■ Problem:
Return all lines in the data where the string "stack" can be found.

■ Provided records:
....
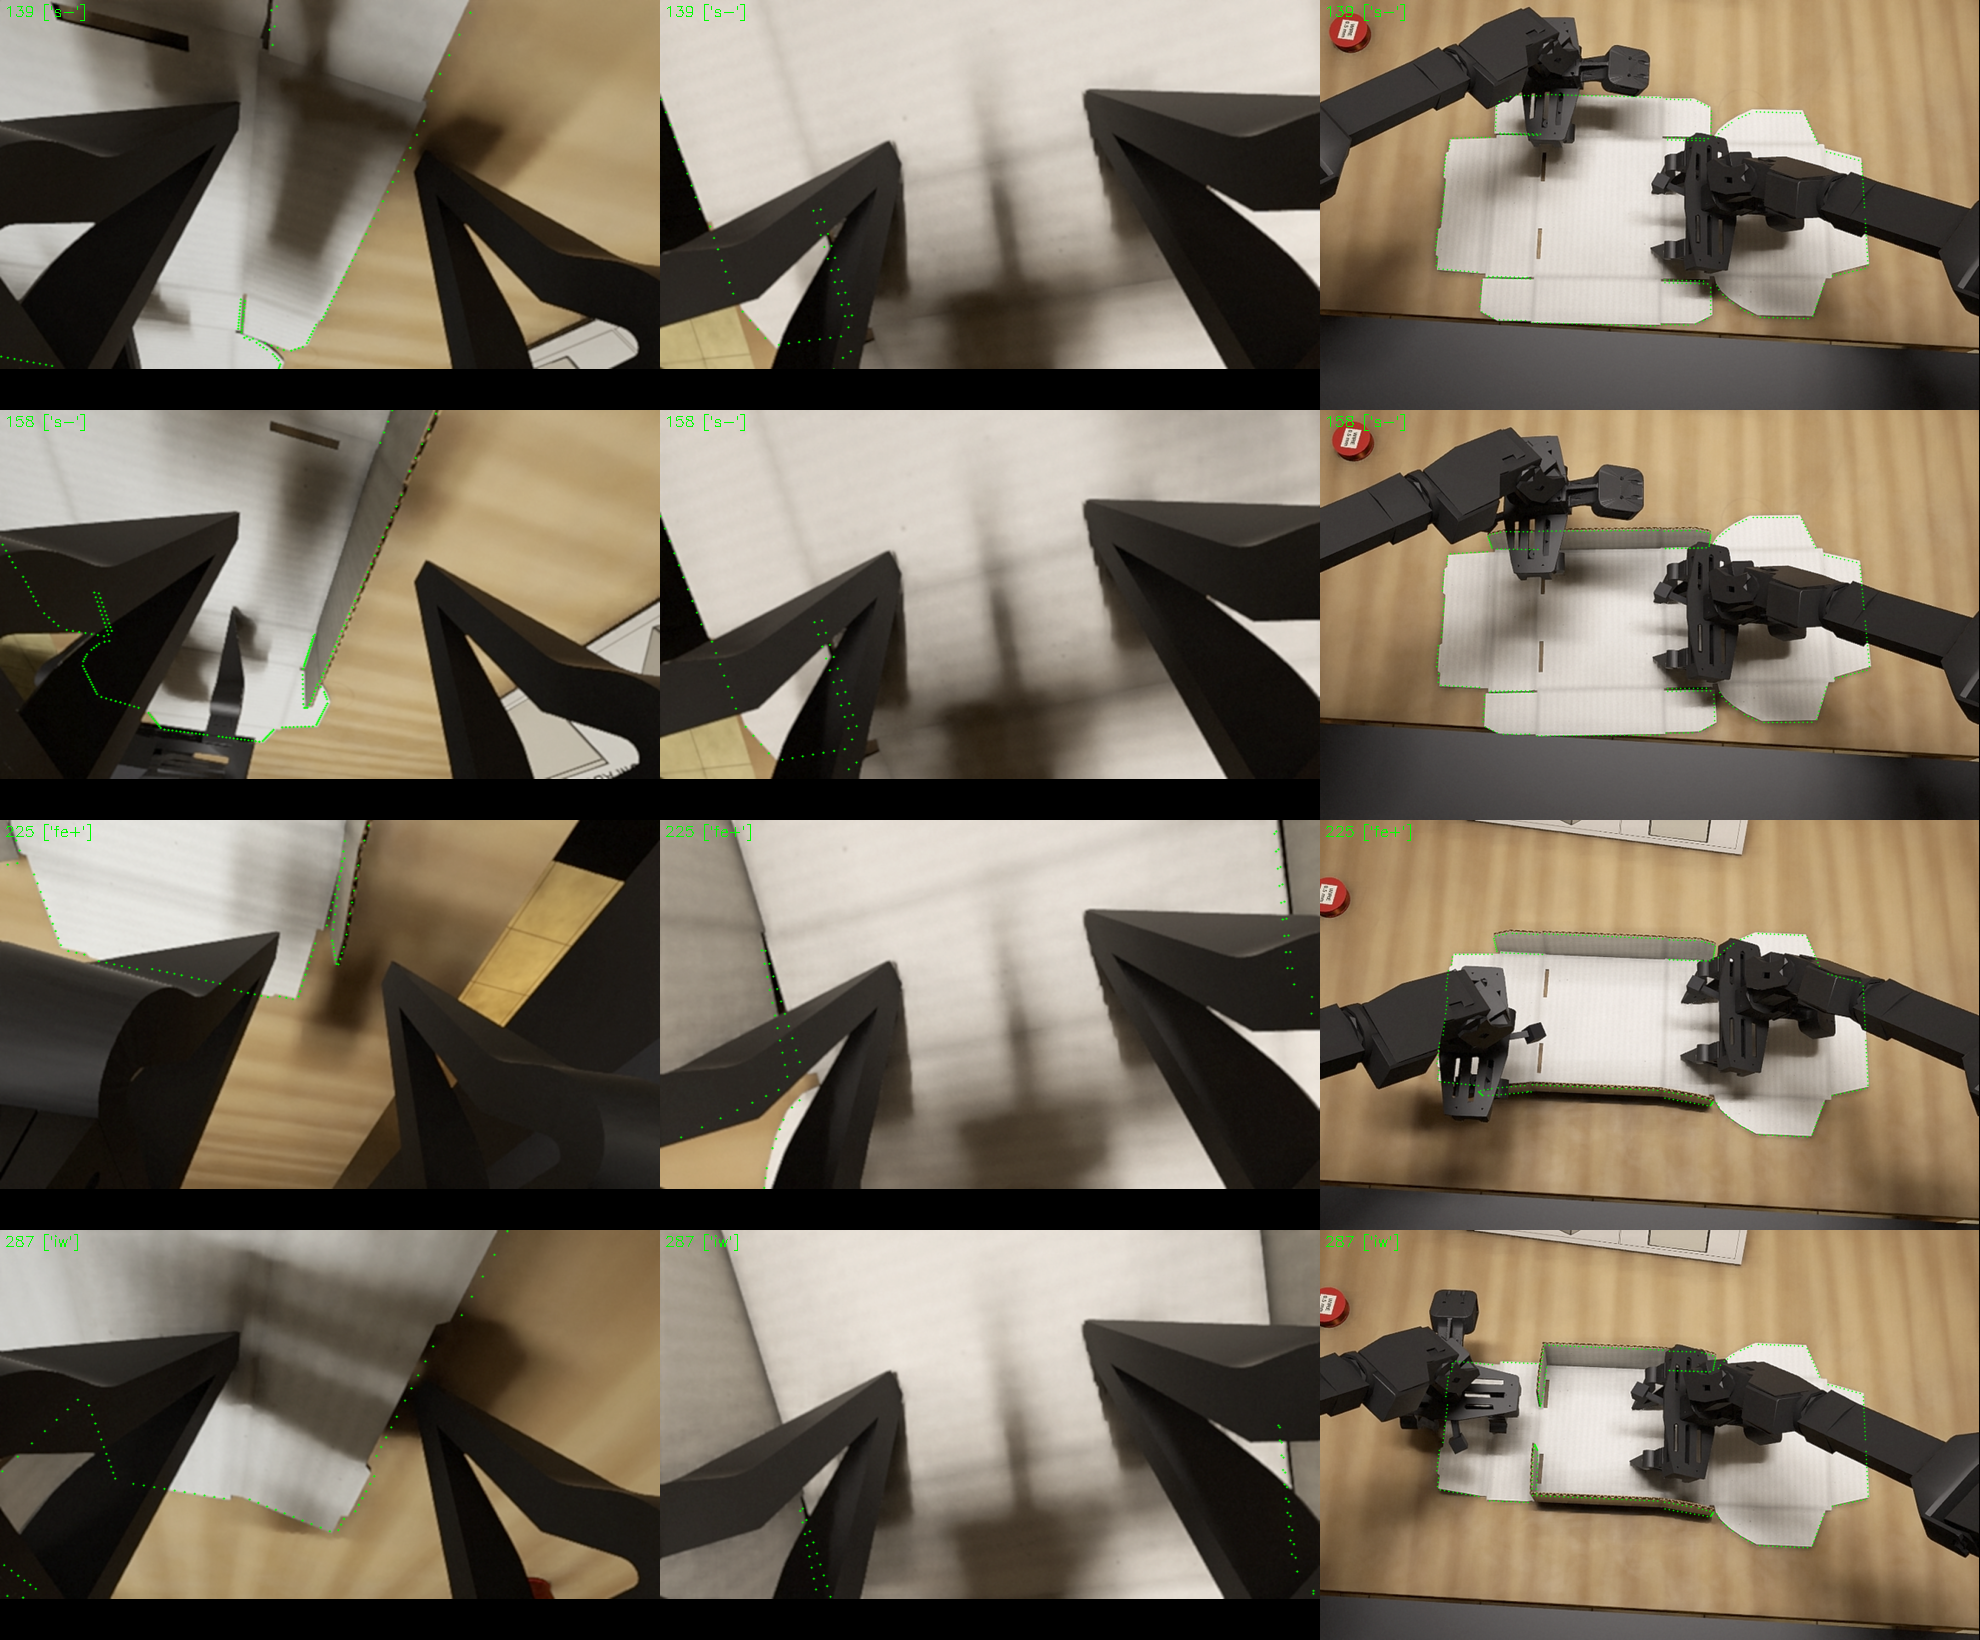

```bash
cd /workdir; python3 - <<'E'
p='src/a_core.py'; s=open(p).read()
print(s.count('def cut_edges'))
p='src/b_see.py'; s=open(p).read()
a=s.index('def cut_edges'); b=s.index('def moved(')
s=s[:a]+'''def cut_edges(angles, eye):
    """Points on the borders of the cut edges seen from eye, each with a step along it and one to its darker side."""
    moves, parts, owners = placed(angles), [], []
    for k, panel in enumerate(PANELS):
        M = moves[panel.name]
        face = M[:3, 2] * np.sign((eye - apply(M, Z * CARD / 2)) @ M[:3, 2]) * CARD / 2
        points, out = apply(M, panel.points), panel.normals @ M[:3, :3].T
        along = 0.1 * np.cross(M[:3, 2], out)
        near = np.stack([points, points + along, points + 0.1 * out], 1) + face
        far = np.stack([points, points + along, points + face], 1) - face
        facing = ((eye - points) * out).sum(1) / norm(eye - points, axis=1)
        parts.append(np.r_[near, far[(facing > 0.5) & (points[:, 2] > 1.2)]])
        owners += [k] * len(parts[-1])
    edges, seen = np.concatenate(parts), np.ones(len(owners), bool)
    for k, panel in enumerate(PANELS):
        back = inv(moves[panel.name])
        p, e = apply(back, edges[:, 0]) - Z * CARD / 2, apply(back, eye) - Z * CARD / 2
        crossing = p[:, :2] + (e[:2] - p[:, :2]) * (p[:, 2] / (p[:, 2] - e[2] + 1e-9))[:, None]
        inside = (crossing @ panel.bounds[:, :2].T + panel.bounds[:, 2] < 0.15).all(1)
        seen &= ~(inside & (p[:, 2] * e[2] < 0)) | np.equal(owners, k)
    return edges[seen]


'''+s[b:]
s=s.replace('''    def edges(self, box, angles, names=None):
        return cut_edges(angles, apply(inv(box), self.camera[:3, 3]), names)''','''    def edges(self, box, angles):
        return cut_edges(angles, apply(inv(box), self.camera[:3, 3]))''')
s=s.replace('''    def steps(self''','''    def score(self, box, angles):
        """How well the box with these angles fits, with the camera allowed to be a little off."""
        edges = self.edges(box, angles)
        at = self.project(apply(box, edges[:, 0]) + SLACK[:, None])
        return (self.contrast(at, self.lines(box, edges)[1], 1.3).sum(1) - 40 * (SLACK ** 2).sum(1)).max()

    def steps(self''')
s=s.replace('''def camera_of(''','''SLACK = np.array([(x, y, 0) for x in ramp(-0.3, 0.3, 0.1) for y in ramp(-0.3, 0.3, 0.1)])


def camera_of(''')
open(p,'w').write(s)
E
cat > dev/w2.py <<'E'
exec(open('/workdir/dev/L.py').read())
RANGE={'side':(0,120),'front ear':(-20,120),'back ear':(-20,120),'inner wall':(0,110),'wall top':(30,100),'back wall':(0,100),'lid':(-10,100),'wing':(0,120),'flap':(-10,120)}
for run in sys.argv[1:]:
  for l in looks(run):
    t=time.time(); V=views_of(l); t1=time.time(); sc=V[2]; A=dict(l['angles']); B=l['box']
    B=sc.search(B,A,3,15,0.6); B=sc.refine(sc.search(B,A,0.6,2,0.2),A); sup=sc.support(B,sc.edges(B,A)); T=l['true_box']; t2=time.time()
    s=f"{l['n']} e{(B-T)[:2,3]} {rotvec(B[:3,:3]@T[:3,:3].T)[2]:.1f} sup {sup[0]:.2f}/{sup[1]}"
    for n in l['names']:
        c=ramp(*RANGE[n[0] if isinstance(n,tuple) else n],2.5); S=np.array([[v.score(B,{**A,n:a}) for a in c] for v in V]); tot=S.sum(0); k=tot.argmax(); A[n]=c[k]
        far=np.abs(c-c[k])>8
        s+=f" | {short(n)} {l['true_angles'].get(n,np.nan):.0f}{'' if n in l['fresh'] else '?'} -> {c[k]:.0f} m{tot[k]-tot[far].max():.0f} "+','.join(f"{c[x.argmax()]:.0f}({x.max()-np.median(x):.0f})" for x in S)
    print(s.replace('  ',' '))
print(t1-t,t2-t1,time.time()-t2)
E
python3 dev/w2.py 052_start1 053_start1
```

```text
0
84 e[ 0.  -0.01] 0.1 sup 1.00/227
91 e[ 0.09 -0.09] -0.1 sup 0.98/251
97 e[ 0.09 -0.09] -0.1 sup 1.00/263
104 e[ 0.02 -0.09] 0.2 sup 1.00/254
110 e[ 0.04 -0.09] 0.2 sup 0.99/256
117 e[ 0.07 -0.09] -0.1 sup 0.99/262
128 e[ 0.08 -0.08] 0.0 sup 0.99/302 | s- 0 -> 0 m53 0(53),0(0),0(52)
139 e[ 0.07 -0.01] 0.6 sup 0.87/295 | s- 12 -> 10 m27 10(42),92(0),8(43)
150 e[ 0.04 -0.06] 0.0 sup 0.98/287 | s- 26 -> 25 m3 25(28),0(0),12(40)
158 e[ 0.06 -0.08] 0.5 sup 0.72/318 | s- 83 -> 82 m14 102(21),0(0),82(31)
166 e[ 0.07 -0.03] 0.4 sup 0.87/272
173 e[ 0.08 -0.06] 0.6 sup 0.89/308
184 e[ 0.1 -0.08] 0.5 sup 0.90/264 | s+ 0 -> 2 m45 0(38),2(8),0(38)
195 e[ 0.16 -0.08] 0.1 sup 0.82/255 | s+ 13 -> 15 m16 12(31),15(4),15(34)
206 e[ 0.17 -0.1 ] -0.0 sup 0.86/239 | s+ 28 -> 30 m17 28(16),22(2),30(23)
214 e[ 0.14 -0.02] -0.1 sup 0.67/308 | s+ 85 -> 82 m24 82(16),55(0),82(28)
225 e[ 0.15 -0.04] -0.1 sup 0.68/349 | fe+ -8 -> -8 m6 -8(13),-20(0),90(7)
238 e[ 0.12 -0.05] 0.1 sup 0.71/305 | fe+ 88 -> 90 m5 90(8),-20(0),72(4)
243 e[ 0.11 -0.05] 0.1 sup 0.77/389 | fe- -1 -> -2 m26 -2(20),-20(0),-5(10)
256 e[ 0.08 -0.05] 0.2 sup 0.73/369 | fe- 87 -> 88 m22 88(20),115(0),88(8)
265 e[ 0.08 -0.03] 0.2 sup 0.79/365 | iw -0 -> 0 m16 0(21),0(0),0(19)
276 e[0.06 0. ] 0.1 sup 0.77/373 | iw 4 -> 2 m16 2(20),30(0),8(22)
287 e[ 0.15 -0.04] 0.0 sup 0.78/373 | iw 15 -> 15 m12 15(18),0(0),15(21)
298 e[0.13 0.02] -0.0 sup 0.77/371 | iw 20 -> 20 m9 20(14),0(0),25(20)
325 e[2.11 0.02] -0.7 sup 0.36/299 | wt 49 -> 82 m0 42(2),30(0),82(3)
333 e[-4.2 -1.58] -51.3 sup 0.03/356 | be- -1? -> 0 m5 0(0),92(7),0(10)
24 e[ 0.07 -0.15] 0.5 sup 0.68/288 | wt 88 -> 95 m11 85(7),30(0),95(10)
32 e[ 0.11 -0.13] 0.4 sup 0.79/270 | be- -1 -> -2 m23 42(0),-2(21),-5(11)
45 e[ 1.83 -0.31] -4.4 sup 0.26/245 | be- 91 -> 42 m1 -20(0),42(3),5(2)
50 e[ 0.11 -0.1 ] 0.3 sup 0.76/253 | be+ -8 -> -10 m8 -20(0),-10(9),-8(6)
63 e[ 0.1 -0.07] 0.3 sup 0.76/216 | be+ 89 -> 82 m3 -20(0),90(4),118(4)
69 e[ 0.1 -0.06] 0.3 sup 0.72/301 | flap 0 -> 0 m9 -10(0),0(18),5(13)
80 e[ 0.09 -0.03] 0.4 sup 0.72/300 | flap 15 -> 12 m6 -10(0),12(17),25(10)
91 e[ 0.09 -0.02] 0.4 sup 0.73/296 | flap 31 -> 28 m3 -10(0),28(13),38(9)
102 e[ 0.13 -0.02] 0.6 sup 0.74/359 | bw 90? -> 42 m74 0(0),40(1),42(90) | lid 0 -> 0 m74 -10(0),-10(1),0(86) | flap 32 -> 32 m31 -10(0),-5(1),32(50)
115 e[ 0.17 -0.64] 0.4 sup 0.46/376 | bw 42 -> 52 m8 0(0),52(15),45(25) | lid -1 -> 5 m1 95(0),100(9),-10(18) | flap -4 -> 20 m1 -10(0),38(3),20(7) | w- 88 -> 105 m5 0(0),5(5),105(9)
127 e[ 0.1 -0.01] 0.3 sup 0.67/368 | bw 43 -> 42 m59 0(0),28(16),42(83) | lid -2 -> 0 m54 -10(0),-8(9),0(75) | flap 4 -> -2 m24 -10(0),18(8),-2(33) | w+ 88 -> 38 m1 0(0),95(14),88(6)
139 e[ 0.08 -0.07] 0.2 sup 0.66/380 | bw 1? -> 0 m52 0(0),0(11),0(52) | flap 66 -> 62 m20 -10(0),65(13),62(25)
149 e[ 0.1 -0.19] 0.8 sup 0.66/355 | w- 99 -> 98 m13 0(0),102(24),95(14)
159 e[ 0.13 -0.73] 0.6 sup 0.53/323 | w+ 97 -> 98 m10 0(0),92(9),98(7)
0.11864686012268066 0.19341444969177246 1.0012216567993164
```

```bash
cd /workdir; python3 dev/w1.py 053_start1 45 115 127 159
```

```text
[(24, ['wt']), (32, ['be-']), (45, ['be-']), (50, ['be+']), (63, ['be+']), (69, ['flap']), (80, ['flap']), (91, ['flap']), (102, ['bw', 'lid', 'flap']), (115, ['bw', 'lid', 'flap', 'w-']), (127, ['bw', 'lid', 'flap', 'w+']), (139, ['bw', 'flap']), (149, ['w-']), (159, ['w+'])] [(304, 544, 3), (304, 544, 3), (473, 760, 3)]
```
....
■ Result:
        near = np.stack([points, points + along, points + 0.1 * out], 1) + face
        far = np.stack([points, points + along, points + face], 1) - face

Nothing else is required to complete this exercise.